Enfin, toujours est-il que je n'ai pas regretté d'avoir abordé le sujet, car le mot "iule" fit Tilt dans la cervelle garantie 100 % de matière grise de mon bourrin favori, et, un mot induisant le suivant, voici la short-short-story adorable et impeccablement écrite, et drôle, qu'il m'envoya ce jour-là.

Et que vous n'auriez aucune chance de lire si je n'étais pas là, conservateur minutieux, perfectionniste, de notre correspondance, gardien de cette mémoire équine qui a tout à envier à celle de l'éléphant, protecteur jaloux de ce talent stocké que je souhaite voir diffuser au plus grand nombre, surtout si ça peut m'éviter d'écrire un billet digne de ce nom...

Fatigué de sentir sur sa nuque le froid et l'humidité de cette putain de bruine qui n'en finirait donc jamais, Frank Shuyard releva le col rapiécé de son pardessus, si usé que même une datation au carbone 14 serait impuissante à en estimer la date de fabrication. Décidément, sale affaire que celle-là. Il repassait sans cesse en revue dans sa tête les éléments de cette étrange invasion de mille-pattes. Des jours et des jours à se torturer les méninges jusqu'à s'en claquer les synapses, mais nada. Et pourtant, Frank sentait la clé de l'énigme toute proche, là, à portée de main, si seulement le shit et le bourbon n'avaient pas fini par transformer sa matière grise en vieille bouse de yack desséchée.

Arrivé dans son bureau, seule l'attendait une pile de factures aux allures pisanes. Les pépées, belles à vous couper le souffle et tout en rotondités, qui viennent vous supplier de les aider, ça n'existe que dans les romans policiers à trente cents. Lui, sa seule affaire depuis deux mois, c'était une délégation de bouseux de Plouc-Ville qui étaient venus la lui soumettre, achevant de flinguer la moquette pisseuse avec leurs bottes encrottées de fumier. Et bientôt, ce serait son compte en banque qui serait à son tour flingué s'il n'arrivait pas à résoudre fissa cette affaire de mille-pattes. Damned ! Fallait-il qu'il soit tombé bien bas pour accepter ce genre d'enquêtes animalières !

Désemparé, Frank Shuyard ne trouvait pas la motivation pour se mettre au boulot. Il préféra penser à la soirée minable qui l'attendait, seul à siroter de la bière tiède devant son poste de télévision. N'importe quoi pour se gaver l'esprit de conneries, plutôt que de rester à gamberger sur son existence de sous-sous-merde : la tentation de prendre son flingue pour se composter la boîte crânienne serait trop forte. Il sortit le Télé Z de sa poche, commença à feuilleter, allant même, dans son blues, jusqu'à lire les blagues éculées envoyées par les lecteurs.

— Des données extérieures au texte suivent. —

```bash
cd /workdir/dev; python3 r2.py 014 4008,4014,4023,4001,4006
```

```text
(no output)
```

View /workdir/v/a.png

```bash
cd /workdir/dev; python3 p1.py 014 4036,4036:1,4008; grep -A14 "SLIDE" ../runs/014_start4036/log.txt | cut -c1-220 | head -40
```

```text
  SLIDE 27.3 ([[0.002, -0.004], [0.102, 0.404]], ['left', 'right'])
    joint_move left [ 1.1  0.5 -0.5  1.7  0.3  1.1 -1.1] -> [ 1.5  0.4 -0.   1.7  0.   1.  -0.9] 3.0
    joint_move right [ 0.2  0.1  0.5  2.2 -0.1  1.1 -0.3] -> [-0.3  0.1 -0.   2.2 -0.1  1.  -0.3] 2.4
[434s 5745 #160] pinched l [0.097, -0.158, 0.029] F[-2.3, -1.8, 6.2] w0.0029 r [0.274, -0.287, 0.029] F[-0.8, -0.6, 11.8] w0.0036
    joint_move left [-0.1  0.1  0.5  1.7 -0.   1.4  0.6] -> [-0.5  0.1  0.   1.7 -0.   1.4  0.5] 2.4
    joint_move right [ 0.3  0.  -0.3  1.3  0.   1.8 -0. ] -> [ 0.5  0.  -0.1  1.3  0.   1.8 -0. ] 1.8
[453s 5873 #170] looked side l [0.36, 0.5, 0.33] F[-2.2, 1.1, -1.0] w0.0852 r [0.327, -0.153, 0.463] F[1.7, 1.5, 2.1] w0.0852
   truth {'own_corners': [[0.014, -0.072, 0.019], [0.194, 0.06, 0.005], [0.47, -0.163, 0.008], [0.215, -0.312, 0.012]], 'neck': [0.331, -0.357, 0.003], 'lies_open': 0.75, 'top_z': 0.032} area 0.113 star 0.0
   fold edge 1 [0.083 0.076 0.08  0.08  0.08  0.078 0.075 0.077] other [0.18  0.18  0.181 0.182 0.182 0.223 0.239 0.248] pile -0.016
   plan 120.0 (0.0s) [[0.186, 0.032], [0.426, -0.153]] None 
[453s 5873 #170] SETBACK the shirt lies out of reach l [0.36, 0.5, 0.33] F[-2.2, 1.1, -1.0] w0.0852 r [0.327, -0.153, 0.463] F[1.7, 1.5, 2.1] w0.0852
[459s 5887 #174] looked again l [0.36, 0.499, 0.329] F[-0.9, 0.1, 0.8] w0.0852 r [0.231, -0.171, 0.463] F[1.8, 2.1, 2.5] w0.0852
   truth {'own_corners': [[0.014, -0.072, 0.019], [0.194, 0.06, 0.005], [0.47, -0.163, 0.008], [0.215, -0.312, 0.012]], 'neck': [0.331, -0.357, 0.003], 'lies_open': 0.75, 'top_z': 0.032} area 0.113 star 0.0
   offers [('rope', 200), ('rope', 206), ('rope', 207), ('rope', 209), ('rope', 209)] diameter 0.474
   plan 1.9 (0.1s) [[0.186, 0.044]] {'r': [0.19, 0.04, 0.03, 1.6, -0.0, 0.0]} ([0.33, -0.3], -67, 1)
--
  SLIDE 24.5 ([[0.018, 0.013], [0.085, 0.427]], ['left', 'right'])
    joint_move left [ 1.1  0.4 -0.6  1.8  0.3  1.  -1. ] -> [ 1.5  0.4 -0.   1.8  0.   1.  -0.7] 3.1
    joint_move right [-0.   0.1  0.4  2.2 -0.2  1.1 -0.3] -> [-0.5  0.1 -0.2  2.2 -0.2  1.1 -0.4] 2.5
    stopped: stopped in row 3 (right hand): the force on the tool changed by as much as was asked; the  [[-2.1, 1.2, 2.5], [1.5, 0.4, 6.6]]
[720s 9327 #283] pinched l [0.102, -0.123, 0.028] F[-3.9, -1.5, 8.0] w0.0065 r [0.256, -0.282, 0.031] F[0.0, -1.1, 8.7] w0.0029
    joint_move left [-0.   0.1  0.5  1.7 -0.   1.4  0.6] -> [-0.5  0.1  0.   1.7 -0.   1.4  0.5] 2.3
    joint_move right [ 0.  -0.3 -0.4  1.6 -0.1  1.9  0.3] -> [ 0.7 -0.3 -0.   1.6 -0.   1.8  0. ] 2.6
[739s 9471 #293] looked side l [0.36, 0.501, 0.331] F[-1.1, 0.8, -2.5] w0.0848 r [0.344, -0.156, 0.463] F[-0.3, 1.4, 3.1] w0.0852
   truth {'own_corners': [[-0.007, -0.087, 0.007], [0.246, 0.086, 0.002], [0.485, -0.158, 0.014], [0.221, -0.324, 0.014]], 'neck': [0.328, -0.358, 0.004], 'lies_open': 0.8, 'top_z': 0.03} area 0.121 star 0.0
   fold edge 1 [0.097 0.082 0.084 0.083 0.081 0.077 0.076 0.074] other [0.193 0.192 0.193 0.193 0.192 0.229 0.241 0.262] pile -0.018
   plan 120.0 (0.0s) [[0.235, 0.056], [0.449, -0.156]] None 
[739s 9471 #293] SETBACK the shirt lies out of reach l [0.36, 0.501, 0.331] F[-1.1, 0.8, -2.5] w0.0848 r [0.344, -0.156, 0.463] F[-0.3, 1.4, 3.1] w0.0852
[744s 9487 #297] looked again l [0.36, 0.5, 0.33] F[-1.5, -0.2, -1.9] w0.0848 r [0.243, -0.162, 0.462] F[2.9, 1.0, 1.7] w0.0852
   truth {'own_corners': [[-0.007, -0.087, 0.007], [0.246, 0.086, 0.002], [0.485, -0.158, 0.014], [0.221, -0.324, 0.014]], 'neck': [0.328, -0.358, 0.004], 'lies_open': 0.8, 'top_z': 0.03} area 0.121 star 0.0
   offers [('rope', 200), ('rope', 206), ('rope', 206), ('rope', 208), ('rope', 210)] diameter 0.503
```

Quand tout à coup, au détour d'une page, il eut le flash : "les iules ! les iules ! Bloody Hell, mais c'est bien sûr !" (il avait beaucoup regardé "les cinq dernières minutes" dans sa jeunesse). Vite, il n'était pas trop tard. Il ramassa son flingue et sortit précipitamment. Chemin faisant, il maudissait sa lenteur d'esprit, la solution crevait pourtant les yeux. "Les iules ! Les iules !" grommelait-il encore chemin faisant.

C'était la grille de mots croisés de son programme de télévision qui lui avait asséné brutalement la vérité. "Vieille vache" en deux lettres, c'était "Io", bien sûr. Et verticalement, "mille-pattes" en quatre lettres, avec le "i" de "Io", c'était "iule" !!! Depuis le début, il avait oublié de se poser cette question pourtant essentielle : "à qui profite le crime ?" Et s'il y avait des personnes à qui profitait cette mystérieuse invasion d'iules, c'était bien le gang des cruciverbistes, ceux-là mêmes qui avaient détourné le cours de l'Aa dans l'Oô six mois plus tôt.

Il n'eut aucun mal à convaincre le commissaire de district. L'opération fut rondement menée : le soir même, les chefs du gang, Guy Brouty et Robert Scipion, dormaient derrière les grilles. Et ces grilles-là avaient beaucoup de cases noires.